Step 10 is to low frequency coefficient k and a plurality of directional subband coefficient l of the first factor image after merging
1, l
2..., l
m, carry out contrary Shearlet conversion, the first factor image after obtaining merging
Step 11 is with the first factor image after merging
Other component image except the first factor that obtains with step 4
Form new data set, and this new data set is carried out contrary PCA conversion, the image I after obtaining merging, as shown in Figure 3, wherein Fig. 3 (a) is the fused images that strengthens by weight matrix, Fig. 3 (b) is the partial enlarged drawing of Fig. 3 (a).

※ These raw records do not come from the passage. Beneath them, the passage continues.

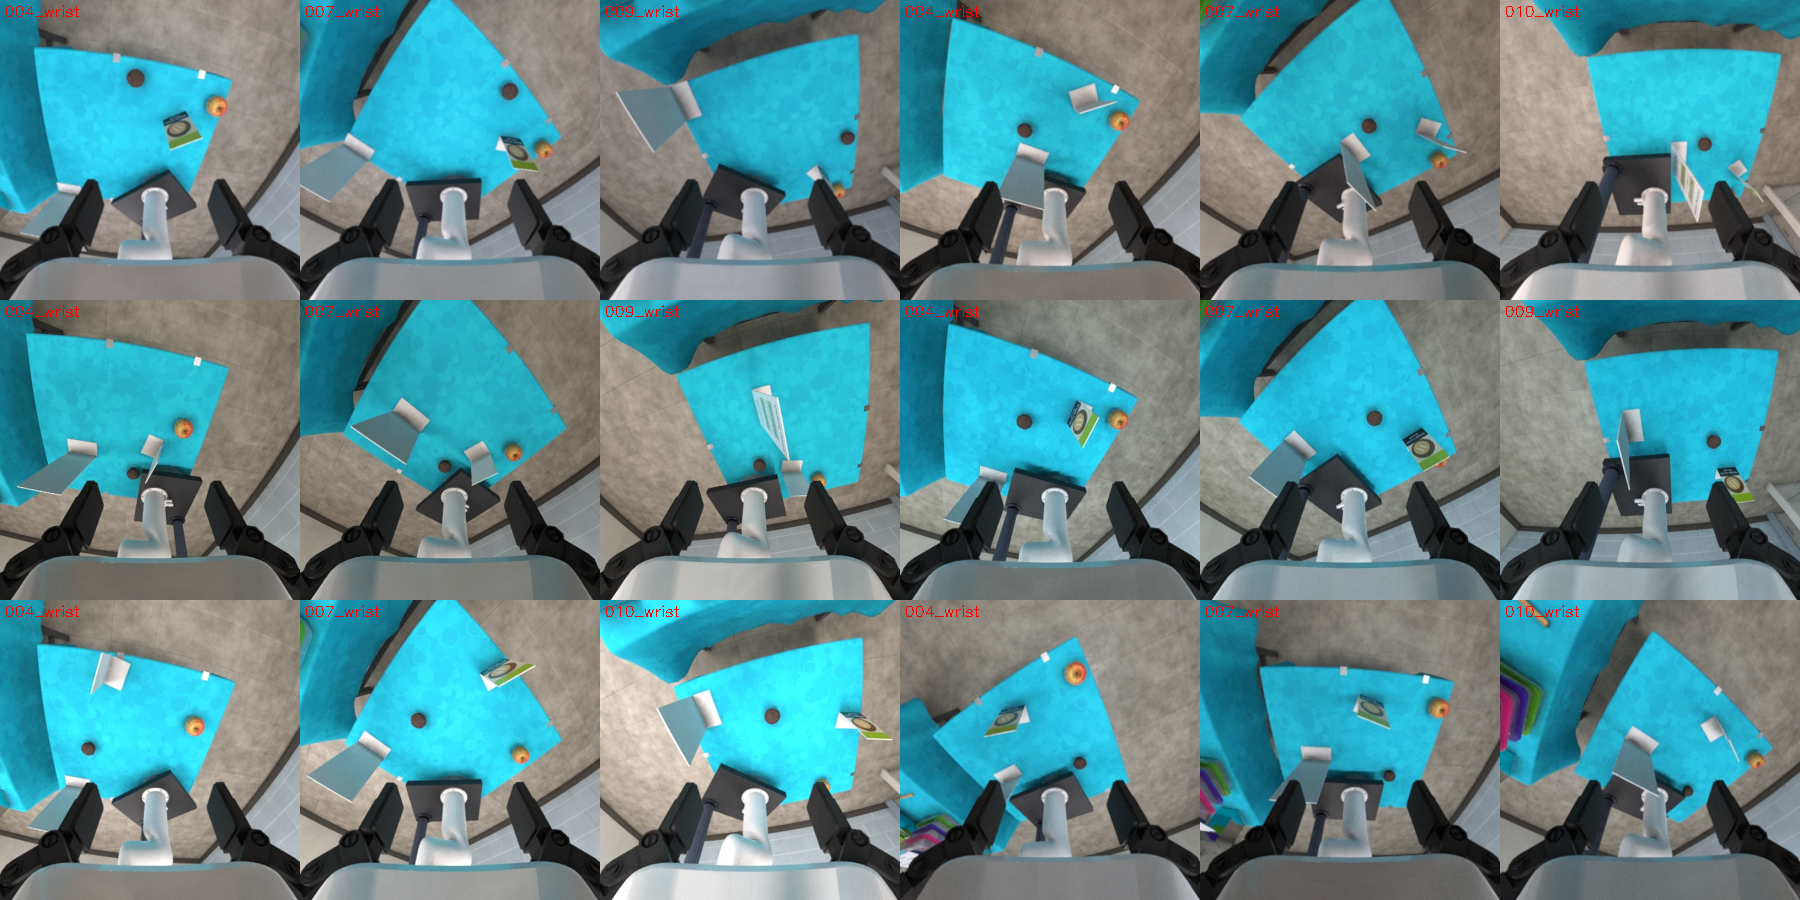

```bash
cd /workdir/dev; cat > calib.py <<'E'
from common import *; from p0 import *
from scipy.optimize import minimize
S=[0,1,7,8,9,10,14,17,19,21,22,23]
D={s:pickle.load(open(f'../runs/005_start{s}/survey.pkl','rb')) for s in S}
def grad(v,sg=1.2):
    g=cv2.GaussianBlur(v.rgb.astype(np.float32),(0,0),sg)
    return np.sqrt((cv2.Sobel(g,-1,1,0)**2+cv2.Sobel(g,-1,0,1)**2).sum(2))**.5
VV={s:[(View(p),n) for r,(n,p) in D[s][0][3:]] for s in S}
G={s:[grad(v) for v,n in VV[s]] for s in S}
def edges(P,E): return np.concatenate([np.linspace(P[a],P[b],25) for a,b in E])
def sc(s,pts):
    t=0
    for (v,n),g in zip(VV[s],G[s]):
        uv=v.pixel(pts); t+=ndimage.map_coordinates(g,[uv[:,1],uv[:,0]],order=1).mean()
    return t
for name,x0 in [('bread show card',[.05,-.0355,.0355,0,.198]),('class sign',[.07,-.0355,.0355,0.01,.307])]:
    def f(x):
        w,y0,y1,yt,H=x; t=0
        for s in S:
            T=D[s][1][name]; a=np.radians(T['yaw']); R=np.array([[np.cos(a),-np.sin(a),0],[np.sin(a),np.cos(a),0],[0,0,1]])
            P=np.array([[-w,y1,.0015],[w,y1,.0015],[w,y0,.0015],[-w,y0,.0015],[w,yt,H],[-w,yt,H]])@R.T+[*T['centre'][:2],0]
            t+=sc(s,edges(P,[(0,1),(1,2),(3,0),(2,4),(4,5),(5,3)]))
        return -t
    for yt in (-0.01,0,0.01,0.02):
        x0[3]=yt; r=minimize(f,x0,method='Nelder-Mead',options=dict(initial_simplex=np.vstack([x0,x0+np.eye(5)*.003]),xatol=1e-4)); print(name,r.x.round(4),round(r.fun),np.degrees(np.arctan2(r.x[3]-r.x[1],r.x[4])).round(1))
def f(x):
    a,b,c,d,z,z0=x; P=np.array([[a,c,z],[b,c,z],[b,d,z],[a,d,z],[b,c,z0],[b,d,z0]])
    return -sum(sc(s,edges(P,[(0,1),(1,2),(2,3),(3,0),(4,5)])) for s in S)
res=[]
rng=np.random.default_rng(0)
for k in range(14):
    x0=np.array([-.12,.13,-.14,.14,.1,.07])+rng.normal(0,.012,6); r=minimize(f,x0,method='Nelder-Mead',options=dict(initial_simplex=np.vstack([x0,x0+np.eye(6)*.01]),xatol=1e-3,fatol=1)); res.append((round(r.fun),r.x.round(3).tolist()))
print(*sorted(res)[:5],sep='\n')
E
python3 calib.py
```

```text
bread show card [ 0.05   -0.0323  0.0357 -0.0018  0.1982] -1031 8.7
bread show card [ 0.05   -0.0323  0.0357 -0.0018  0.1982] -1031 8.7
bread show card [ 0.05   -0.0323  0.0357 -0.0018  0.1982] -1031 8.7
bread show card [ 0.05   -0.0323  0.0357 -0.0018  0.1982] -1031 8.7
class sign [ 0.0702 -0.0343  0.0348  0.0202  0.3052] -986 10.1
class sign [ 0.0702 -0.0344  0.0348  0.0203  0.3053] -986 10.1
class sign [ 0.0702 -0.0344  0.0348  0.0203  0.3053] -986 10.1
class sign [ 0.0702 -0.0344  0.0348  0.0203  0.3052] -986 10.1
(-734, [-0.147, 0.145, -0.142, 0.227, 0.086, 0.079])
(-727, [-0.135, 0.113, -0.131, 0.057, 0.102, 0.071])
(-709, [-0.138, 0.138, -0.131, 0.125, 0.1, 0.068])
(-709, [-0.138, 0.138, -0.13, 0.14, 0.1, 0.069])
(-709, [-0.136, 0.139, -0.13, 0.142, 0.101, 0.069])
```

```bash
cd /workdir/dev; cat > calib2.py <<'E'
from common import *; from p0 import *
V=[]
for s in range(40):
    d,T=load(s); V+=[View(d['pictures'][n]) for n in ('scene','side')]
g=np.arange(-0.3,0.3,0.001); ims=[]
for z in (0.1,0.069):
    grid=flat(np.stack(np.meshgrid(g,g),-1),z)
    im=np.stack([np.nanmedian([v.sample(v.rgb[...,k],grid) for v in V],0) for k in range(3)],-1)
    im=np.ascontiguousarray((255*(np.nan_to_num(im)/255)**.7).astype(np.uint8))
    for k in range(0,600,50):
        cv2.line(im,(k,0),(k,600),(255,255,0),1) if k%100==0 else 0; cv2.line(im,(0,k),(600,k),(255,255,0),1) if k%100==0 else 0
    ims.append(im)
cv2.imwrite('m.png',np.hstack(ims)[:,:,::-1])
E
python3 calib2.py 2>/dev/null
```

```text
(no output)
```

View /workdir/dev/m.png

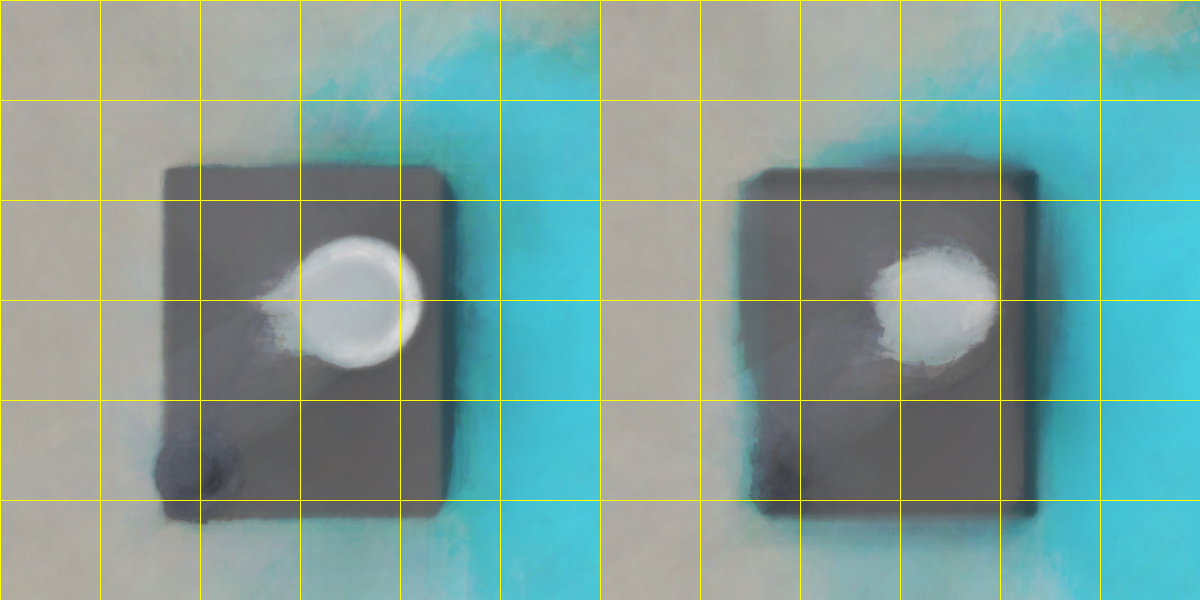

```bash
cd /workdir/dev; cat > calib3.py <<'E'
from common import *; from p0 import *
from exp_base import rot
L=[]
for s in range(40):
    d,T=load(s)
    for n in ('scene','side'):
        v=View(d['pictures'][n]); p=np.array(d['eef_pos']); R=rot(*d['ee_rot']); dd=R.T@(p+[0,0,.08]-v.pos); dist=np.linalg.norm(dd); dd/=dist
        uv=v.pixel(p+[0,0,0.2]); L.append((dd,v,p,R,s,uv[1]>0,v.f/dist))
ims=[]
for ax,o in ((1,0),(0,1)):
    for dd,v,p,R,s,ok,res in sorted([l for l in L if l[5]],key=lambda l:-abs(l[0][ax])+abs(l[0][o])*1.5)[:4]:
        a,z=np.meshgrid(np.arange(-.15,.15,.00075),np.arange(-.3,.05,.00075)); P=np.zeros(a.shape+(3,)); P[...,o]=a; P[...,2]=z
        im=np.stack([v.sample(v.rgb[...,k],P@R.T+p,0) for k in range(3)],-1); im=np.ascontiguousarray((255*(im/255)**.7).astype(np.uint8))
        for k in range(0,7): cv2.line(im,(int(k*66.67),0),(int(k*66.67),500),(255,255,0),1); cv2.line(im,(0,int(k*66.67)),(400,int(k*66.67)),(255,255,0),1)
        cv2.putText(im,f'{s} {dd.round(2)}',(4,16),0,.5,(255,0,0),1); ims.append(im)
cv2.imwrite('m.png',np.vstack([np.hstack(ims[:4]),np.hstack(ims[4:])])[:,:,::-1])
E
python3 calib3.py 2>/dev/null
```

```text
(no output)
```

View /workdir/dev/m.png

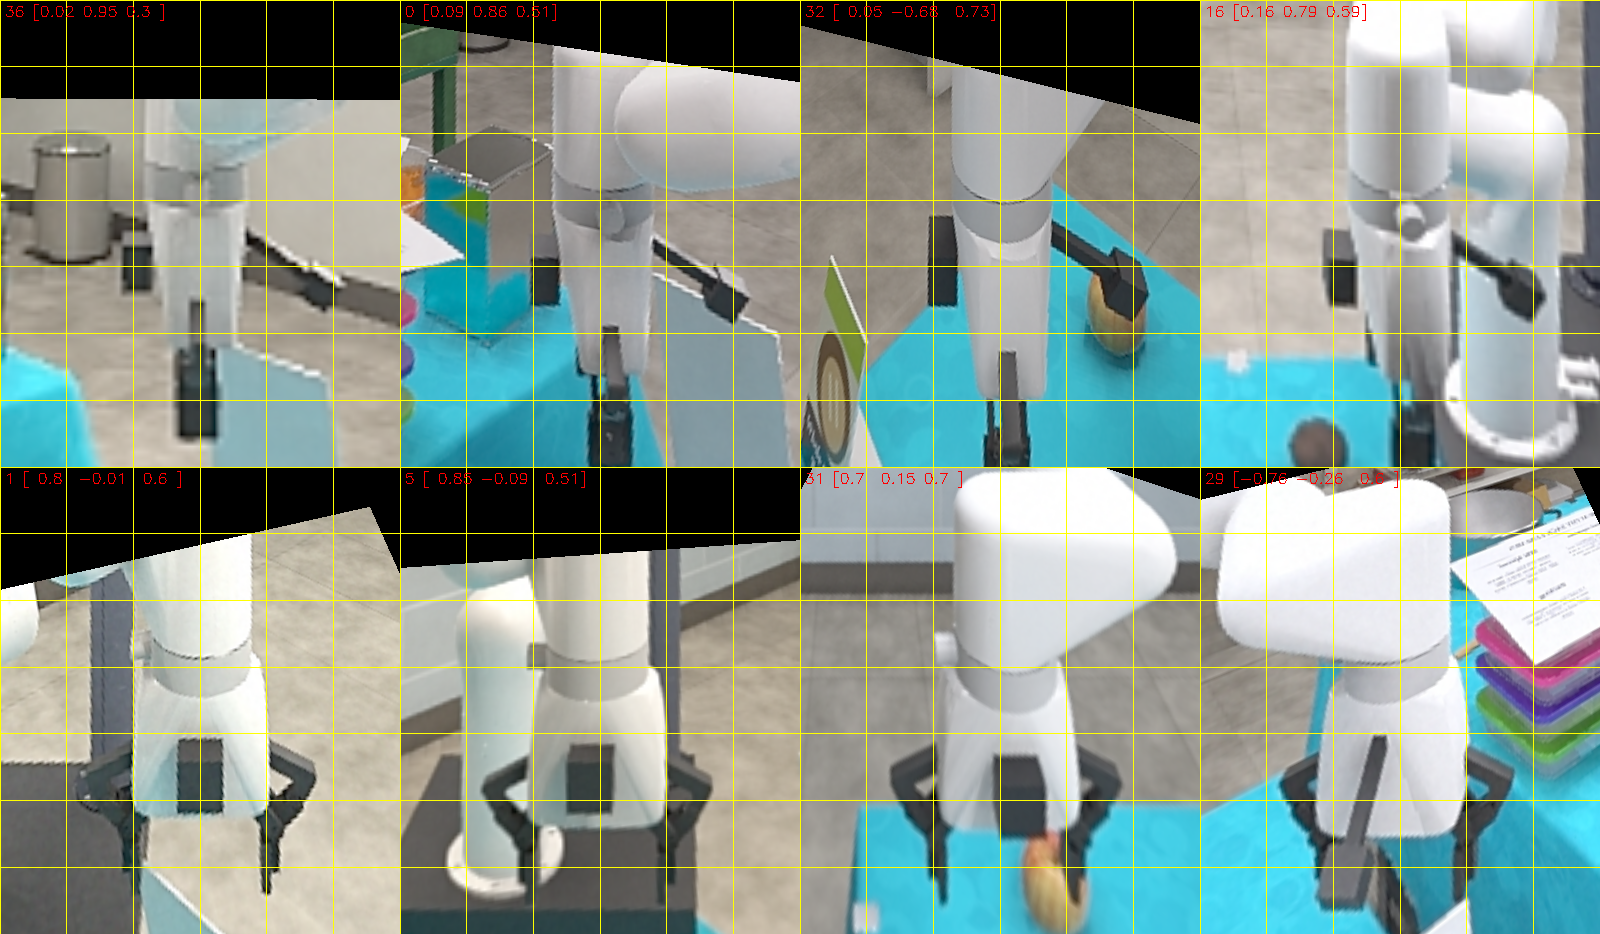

Above description is example of the present invention; obviously for those skilled in the art; after having understood content of the present invention and principle; all may be in the situation that do not deviate from the principle of the invention, structure; carry out correction and change on form and the details, but these are based on the correction of inventive concept with change still within claim protection domain of the present invention.